'Dumping' is explained in detail and with examples in the Economics edition of the Herold Financial Dictionary, which you can get from Amazon in Ebook or Paperback edition.
Dumping in economics refers to a country attempting to enforce its own firms’ predatory pricing on other nations in the context of international trade. It also happens if a company exports its goods to a rival nation for a price that is under the one it would charge in its own domestic market or at a lower cost than the expenses it incurs to produce the goods. The reason companies and nations do this is typically to build up their foreign national market share. Sometimes they engage in this despicable practice so they can drive away their competitors.

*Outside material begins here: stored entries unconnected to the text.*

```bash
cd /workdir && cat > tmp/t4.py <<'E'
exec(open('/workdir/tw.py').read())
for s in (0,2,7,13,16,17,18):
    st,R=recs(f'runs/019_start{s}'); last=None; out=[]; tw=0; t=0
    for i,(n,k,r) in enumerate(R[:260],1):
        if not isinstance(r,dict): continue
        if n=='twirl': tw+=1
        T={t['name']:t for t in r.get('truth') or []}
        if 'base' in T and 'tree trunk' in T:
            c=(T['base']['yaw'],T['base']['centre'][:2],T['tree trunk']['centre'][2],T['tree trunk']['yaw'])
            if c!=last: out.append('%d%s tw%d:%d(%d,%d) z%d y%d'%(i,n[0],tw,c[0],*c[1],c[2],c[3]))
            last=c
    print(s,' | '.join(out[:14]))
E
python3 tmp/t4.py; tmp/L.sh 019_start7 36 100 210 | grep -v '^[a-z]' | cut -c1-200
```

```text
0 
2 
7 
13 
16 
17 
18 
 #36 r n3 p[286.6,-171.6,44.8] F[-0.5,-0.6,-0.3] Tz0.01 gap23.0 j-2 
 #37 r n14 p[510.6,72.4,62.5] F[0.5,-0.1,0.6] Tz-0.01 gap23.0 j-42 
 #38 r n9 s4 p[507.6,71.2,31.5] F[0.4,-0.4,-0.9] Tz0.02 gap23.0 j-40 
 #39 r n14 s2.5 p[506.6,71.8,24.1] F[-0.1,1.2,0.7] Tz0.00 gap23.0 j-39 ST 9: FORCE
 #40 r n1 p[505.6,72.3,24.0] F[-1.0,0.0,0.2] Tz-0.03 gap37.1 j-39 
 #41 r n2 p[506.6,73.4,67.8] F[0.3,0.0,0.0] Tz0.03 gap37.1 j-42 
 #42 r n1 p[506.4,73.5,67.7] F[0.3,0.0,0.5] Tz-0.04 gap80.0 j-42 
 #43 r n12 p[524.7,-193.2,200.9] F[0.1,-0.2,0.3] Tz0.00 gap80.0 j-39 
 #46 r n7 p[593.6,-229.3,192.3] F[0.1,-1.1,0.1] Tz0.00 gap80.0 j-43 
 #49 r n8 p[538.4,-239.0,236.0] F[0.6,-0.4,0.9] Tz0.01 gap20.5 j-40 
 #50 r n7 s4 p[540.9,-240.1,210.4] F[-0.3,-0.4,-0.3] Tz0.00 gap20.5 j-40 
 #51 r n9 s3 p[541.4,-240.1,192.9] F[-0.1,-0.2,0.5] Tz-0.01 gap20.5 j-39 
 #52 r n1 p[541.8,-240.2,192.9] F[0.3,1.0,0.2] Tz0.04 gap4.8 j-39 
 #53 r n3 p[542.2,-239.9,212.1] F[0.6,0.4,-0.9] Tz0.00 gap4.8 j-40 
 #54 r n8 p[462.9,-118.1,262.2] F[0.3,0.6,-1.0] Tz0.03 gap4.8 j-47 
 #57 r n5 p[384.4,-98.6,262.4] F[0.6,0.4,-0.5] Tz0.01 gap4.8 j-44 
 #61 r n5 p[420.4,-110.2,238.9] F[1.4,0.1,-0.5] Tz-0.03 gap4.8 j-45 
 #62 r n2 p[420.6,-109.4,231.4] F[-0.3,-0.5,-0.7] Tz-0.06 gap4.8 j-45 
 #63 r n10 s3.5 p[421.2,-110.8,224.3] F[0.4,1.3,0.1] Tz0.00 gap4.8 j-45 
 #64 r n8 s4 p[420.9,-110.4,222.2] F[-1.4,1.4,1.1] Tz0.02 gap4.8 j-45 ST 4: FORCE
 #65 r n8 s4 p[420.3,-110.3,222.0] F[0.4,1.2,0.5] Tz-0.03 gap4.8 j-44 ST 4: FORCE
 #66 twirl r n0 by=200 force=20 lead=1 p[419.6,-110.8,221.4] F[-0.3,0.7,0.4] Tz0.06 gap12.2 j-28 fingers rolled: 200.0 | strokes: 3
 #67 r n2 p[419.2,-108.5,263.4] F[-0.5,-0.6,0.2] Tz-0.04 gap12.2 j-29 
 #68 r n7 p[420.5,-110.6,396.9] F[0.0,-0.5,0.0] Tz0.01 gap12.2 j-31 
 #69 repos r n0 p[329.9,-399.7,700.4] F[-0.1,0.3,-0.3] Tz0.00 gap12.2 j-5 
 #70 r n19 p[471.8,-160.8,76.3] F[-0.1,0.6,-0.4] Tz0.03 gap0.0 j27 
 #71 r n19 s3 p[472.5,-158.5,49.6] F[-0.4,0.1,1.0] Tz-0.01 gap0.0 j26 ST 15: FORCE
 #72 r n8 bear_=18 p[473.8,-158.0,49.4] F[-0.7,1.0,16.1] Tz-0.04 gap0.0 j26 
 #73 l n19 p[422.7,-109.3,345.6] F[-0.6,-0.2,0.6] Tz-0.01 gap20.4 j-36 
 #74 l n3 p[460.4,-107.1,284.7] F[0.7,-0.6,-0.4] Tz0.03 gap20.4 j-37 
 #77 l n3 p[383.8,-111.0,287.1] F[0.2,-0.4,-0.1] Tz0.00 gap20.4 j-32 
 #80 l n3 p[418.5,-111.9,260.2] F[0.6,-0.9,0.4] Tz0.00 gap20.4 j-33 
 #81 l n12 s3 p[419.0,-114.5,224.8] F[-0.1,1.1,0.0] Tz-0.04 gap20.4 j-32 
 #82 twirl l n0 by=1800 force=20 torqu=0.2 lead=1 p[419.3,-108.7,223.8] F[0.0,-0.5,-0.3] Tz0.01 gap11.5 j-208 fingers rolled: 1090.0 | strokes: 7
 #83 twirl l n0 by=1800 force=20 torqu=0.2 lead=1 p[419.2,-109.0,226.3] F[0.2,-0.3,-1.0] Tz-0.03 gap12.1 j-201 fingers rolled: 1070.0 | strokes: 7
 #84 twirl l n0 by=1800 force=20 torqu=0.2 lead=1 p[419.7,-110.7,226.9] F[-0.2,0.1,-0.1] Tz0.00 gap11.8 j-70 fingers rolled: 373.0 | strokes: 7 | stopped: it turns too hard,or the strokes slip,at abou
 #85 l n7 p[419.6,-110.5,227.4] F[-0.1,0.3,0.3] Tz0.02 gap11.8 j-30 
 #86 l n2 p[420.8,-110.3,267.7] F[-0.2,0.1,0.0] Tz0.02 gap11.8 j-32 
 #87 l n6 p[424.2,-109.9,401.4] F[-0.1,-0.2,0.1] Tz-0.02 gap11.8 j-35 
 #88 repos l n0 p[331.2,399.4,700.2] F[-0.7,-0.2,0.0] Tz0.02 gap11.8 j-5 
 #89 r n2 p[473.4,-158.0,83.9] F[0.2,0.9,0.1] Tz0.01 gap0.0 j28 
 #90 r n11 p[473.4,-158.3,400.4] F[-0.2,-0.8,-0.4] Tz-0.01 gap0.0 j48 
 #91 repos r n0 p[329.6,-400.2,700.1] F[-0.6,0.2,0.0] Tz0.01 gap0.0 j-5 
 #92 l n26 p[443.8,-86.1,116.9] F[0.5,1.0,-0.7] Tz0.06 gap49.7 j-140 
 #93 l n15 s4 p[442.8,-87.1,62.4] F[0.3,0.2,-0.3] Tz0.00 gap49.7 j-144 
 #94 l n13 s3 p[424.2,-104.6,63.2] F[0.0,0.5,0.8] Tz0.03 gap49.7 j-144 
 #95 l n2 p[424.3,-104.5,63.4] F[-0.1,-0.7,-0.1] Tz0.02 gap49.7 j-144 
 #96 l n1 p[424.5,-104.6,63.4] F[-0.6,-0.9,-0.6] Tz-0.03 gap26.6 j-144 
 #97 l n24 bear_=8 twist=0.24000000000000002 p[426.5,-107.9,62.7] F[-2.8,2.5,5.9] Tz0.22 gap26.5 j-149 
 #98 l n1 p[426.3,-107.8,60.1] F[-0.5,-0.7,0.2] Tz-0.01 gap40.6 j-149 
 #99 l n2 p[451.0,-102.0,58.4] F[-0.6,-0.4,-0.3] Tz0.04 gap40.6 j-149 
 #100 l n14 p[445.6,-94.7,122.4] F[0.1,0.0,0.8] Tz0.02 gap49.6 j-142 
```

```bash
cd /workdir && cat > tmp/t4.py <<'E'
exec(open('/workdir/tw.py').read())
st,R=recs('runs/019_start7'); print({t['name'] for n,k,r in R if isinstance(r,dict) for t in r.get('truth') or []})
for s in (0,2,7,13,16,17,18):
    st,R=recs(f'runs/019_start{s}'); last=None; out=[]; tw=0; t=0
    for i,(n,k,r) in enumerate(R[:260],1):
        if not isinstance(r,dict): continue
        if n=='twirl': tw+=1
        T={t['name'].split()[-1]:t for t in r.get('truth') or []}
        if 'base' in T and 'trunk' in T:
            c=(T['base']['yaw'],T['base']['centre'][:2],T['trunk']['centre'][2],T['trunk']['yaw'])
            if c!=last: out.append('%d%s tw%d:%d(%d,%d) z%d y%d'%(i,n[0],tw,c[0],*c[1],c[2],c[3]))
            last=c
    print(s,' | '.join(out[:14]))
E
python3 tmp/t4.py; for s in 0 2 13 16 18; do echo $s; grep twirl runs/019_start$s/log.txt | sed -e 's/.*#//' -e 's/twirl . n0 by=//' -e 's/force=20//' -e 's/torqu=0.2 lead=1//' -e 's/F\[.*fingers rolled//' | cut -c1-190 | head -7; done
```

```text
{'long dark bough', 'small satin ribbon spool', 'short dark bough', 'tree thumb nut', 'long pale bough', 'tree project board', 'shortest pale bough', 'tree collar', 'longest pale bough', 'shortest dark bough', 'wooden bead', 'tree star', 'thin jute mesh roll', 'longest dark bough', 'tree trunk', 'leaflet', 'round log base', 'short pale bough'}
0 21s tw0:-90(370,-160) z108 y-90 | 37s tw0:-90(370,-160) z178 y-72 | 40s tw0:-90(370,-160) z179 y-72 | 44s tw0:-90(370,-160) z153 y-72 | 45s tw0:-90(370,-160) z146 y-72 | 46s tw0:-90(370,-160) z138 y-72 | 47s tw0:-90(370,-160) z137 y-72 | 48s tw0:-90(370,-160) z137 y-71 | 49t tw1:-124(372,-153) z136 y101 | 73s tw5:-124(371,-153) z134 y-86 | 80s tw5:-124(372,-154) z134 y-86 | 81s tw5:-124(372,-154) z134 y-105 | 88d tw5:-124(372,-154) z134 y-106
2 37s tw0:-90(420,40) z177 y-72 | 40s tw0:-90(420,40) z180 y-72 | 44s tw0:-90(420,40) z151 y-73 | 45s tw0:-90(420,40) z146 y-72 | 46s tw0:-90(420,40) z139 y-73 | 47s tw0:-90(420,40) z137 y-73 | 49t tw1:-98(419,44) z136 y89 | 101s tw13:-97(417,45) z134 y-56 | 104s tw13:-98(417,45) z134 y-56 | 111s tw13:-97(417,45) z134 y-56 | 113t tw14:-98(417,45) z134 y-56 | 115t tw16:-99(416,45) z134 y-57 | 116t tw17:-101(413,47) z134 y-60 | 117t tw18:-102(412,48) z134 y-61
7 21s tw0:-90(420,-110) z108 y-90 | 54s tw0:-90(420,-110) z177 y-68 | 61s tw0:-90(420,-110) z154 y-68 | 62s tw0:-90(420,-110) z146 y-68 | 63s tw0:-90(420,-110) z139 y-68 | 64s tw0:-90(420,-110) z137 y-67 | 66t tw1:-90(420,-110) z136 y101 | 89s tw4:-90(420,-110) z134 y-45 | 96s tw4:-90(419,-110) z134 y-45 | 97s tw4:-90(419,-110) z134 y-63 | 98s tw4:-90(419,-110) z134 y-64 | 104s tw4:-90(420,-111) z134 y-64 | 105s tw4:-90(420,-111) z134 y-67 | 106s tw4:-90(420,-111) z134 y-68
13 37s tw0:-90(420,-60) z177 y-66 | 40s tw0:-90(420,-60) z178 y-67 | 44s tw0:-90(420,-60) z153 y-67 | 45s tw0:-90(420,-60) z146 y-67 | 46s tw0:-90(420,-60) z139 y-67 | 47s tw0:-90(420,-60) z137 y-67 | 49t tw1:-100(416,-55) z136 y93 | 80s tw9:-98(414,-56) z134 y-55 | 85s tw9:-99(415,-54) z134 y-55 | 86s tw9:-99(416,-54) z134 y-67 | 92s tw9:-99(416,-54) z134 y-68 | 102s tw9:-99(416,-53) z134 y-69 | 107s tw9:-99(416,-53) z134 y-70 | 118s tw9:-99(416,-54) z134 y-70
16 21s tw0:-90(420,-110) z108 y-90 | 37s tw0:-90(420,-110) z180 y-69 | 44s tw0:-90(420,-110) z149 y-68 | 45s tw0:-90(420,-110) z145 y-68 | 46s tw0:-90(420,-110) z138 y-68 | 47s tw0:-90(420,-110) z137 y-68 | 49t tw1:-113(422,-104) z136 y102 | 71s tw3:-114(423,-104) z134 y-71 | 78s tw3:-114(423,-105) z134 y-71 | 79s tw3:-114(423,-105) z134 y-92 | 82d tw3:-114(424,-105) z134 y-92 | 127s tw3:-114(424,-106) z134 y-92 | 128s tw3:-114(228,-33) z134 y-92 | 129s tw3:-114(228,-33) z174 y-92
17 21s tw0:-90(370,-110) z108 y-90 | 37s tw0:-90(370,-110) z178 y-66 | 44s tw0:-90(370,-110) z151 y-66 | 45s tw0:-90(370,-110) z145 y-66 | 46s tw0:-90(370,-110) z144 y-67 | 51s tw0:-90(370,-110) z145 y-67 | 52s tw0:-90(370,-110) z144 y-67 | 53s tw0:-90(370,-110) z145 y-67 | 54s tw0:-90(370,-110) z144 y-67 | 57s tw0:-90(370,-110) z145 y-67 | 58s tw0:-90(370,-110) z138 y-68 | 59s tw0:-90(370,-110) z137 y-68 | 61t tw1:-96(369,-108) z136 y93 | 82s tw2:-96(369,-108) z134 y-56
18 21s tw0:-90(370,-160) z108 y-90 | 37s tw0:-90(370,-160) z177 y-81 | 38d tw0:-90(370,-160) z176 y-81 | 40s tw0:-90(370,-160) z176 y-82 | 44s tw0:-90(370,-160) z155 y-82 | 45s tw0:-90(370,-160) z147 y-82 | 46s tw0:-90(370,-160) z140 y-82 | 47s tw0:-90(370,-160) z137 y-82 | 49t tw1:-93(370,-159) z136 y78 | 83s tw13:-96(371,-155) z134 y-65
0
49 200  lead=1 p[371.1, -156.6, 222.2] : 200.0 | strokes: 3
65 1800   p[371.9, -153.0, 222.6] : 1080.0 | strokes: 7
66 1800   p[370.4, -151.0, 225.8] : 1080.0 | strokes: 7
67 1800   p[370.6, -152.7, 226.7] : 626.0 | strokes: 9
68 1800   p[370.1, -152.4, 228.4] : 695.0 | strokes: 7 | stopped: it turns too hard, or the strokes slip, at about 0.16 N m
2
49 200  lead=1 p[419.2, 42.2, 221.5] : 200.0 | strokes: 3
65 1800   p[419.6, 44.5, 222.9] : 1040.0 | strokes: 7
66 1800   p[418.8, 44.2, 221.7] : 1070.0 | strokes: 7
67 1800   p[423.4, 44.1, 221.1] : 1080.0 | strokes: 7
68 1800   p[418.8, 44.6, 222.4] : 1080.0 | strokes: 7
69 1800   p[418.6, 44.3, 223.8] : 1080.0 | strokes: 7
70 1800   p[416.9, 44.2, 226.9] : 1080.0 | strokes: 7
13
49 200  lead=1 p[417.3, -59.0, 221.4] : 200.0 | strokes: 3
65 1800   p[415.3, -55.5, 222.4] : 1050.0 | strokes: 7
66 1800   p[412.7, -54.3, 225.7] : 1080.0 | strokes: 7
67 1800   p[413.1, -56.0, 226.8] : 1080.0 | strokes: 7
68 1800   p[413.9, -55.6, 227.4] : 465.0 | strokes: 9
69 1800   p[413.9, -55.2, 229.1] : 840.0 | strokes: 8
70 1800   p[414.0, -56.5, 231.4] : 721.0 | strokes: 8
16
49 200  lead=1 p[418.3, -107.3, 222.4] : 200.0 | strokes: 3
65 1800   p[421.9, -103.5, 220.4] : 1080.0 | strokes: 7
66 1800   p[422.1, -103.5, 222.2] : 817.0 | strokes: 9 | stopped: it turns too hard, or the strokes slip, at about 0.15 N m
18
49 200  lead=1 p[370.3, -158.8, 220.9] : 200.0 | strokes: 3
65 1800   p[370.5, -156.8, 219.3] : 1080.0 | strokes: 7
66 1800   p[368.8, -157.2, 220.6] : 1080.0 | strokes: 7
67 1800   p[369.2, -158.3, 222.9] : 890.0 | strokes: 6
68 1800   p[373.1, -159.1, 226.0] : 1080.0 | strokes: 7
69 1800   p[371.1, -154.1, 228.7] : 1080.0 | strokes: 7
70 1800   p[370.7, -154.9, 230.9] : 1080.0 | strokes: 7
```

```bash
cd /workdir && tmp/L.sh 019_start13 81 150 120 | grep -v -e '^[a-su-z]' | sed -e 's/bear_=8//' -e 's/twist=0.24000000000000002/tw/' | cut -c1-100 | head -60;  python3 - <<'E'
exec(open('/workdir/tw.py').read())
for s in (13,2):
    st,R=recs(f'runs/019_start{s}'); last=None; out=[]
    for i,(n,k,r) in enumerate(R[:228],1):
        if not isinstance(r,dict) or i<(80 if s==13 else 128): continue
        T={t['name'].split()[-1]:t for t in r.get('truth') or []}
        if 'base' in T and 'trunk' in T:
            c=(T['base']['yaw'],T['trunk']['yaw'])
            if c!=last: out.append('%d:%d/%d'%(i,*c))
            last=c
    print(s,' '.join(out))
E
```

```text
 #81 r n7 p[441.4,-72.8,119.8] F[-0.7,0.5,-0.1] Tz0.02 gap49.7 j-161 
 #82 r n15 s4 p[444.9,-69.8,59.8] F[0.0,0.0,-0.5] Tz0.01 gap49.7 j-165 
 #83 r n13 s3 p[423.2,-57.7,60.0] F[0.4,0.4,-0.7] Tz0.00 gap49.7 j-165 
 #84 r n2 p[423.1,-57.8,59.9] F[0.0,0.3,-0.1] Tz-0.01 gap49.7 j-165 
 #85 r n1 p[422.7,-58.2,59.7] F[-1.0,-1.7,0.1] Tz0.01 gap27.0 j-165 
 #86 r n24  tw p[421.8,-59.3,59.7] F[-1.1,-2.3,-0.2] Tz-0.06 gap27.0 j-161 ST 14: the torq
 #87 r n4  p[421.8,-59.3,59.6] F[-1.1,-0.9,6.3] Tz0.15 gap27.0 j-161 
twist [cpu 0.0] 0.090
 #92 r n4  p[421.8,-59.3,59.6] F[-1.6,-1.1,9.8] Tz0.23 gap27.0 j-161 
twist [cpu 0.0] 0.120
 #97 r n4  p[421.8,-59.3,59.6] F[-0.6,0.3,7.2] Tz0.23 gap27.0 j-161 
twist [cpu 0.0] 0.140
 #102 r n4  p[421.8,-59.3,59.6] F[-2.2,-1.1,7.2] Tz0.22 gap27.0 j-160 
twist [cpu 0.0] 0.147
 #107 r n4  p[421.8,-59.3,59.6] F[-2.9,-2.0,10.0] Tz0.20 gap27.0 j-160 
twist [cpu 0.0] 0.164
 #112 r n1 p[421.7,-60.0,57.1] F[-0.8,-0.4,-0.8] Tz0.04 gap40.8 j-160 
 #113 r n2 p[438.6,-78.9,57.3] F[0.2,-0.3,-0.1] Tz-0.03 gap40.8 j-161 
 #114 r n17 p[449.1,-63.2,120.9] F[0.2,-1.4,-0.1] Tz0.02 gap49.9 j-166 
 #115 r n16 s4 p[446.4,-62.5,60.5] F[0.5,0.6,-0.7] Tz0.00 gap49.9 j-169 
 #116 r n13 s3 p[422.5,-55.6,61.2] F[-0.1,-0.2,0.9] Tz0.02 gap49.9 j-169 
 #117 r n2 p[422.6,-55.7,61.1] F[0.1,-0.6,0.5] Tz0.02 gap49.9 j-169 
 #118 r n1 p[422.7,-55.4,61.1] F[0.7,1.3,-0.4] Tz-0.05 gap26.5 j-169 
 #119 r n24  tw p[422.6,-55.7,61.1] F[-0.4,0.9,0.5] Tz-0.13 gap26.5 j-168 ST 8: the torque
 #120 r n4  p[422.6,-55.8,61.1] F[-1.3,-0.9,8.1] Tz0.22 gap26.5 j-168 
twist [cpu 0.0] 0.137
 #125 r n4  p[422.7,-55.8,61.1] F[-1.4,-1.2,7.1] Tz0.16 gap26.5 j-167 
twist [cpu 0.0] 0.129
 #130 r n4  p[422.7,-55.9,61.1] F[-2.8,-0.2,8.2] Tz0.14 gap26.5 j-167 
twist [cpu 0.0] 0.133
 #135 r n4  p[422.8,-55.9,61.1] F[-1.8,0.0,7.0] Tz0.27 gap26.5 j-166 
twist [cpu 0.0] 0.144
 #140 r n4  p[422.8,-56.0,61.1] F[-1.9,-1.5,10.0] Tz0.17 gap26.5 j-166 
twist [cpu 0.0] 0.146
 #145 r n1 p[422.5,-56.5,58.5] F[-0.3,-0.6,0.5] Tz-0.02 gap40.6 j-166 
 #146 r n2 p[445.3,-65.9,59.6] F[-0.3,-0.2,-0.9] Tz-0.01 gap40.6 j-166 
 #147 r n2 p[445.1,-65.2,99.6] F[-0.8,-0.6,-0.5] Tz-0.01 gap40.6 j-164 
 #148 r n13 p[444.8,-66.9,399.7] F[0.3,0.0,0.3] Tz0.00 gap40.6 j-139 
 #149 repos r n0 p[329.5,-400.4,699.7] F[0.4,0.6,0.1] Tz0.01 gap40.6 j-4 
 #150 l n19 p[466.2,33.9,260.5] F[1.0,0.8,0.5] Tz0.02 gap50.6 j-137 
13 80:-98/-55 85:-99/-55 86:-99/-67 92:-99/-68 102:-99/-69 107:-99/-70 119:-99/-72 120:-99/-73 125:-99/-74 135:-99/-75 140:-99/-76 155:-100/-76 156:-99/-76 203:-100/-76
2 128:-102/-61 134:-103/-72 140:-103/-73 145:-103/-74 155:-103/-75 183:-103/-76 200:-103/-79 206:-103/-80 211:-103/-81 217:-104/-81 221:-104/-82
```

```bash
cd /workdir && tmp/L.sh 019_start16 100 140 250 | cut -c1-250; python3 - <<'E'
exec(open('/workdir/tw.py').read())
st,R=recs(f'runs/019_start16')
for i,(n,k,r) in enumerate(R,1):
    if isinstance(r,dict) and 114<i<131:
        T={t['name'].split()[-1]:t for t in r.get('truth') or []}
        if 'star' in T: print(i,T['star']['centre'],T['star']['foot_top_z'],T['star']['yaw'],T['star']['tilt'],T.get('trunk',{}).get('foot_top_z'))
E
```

The technical definition of dumping boils down to charging other countries cheaper prices for similar goods in their foreign markets than they do charge in their domestic market for the identical good. Many economists call this undercutting the nominal value in the act of international trade. Dumping has been officially condemned by the WTO World Trade Organization and an agreement which the member states all signed. This is especially the case when it inflicts material harm on a national industry within the nation who is importing.
There can be no doubt that the term dumping comes with an extremely negative connotation. Free market capitalist proponents consider this to be a thinly veiled kind of protectionist policy. The advocates of labor maintain that businesses must be protected from these forms of predatory practice in order to reduce the more painful consequences of trade between unequally developed economies.
International dumping has not been so successful except for in a few examples. One such case is the Chinese steel dumping dilemma. For years, the Chinese have sold steel at prices which are well below those any other nations’ steel producers can match. They sell it for less than their own cost. They are also sometimes selling their steel at lower prices than they do within China. The venerable steel industry in Great Britain has been all but destroyed because of this practice. Britain was once the world’s largest steel producer. Other European and American steel makers have similarly suffered from the illegal Chinese steel dumping practice.
A more controversial case pertains to OPEC’s Saudi Arabian led efforts to drop the price of oil over the past several years. Because competition from American shale oil industry had become so intense and America and U.S. companies had massively increased their oil and natural gas outputs, Saudi Arabia became concerned by the excessive supplies of oil washing over the world energy markets. They decided to eliminate the U.S. shale oil company business through a covert form that might be considered dumping.
Saudi Arabia had the ability to produce oil for a substantially lower cost per barrel than the more expensive fracking process that releases the shale oil in America (and Canada). They decided to force down the prices of oil within OPEC by making the other Persian Gulf (Iraq, Iran, Kuwait, Qatar, Bahrain, United Arab Emirates, Oman) and non Gulf (primarily Nigeria and Venezuela) countries sell their oil at a lower price. They manipulated these price levels for oil down to the point that oil traded in the low $40’s per barrel. At this point, the price of oil had declined to below the cost of production for several of the oil producers in the OPEC cartel, but not for Saudi Arabia.
As the Saudi’s hoped, the American shale oil producers began to lay off workers and shut down production. Many of the firms in the U.S. shale industry shuttered their doors at least temporarily and some permanently. Saudi Arabia successfully dumped the Gulf and OPEC oil on world markets at prices lower than their rivals could conceivably match, permanently harming the domestic industry in the U.S. (and to a lesser degree Canada with their oil sands projects). The Saudis claim it was not dumping as they at least can produce oil for $20-$30 per barrel. So far, no action has been enforced by the World Trade Organization against either the OPEC oil cartel or Saudi Arabia for this underhanded ploy. There is still controversy regarding whether or not this particular case is technically dumping.